Dalam kaitan itu, Saudara bisa menjelaskan dan memberikan pengertian, atau menegaskan, bahwa apabila Pengusaha tidak memberikan surat keterangan pemberhentian bekerja (surat-PHK), maka tentu Saudara belumlah dianggap telah di PHK. Jika demikian, maka suatu saat Saudara sebagai karyawan bisa saja masih dapat menuntut hak-hak Saudara dalam hubungan kerja di perusahaan tersebut, termasuk hak upah dan hak “pesangon” serta hak-hak lainnya yang timbul dalam hubungan kerja.
Sebagaimana diketahui, bahwa ketentuan mengenai kadaluarsa dalam Pasal 96 UU 13/2003 sudah dinyatakan “dicabut” dan tidak mempunyai kekuatan hukum yang mengikat oleh Mahkamah Konstitusi melalu Putusan MK Registrasi Perkara Nomor 100/PUU-X/2012 tanggal 19 September 2012. Dengan demikian sewaktu-waktu Saudara bisa menuntut hak-hak dimaksud jika Saudara memang belum dinyatakan PHK dengan suatu surat pernyataan PHK apapun (dari Direksi).

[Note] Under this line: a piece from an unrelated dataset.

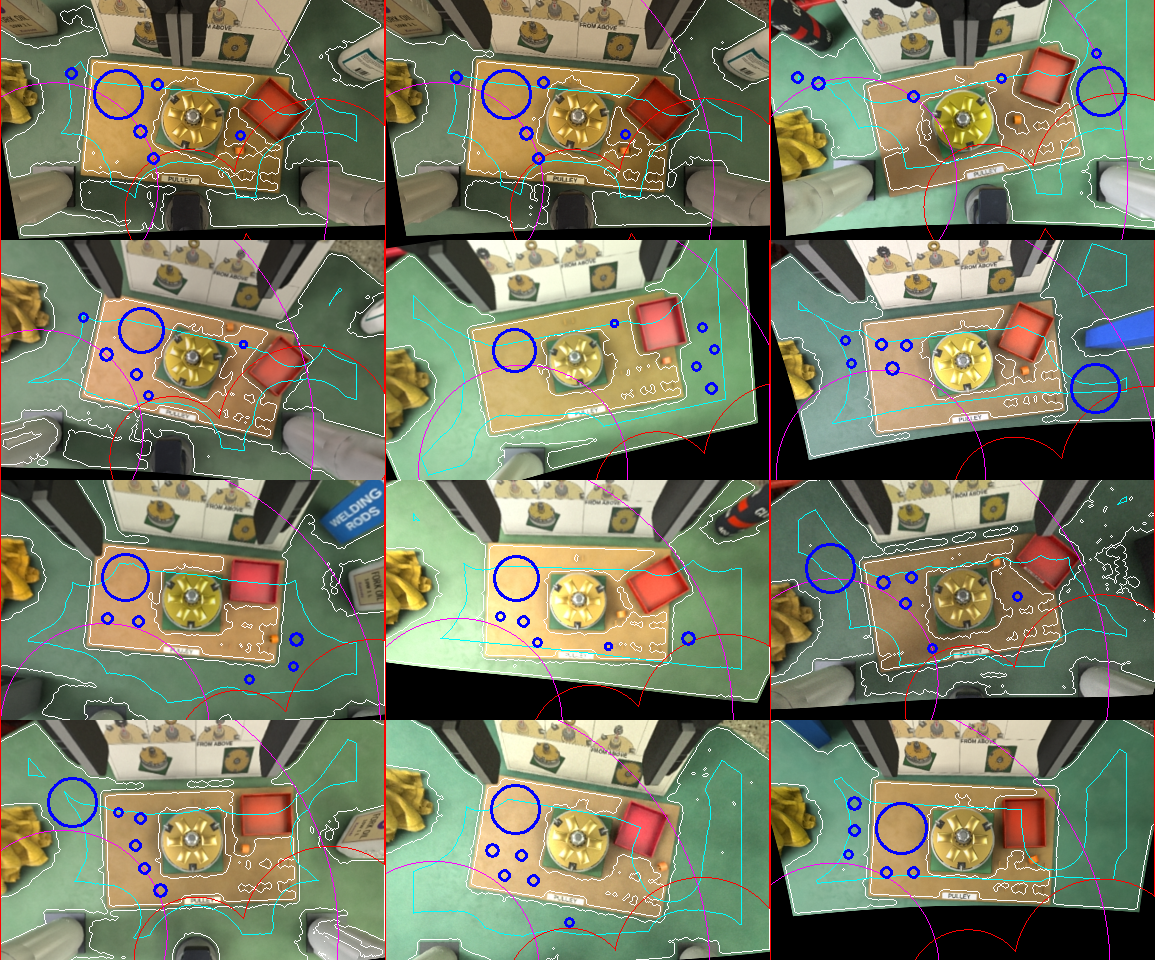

Selain itu, kiranya perlu saya jelaskan, bahwa bilamana Saudara masih akan atau telah bekerja di perusahaan lain, dan jika tidak terlalu mendesak mencairkan dana jamsostek JHT, tentu tidak perlu Saudara mengurus surat keterangan PHK dimaksud. Karena kepesertaan dalam program JHT Jamsostek (BPJS Ketenagakerjaan) otomatis berlangsung secara berlanjut dan jumlah iurannya tetap diakumulasi perhitungannya sampai Saudara mencapai batas usia 55 (lima puluh lima) tahun [videPasal 24 ayat (2) Peraturan Pemerintah No. 14 Tahun 1993 tentang Penyelenggaraan Program Jaminan Sosial Tenaga Kerja sebagaimana telah diubah terakhir dengan Peraturan Pemerintah No. 84 Tahun 2013 tentang Perubahan Kesembilan Atas Peraturan Pemerintah No. 14 Tahun 1993 tentang Penyelenggaraan Program Jaminan Sosial Tenaga Kerja].
Dengan perkataan lain, kalau perusahaan tempat Saudara bekerja tersebut tetap bersikeras tidak memberikan surat PHK, dan Saudara akan bekerja di perusahaan lain, maka hemat saya Saudara tidak perlu mengejar-ngejar untuk “ngotot” meminta “surat-PHK”. Karena yang diperlukan nantinya adalah surat ketarangan PHK yang terkahir guna pencairan “dana jamsostek” dimaksud.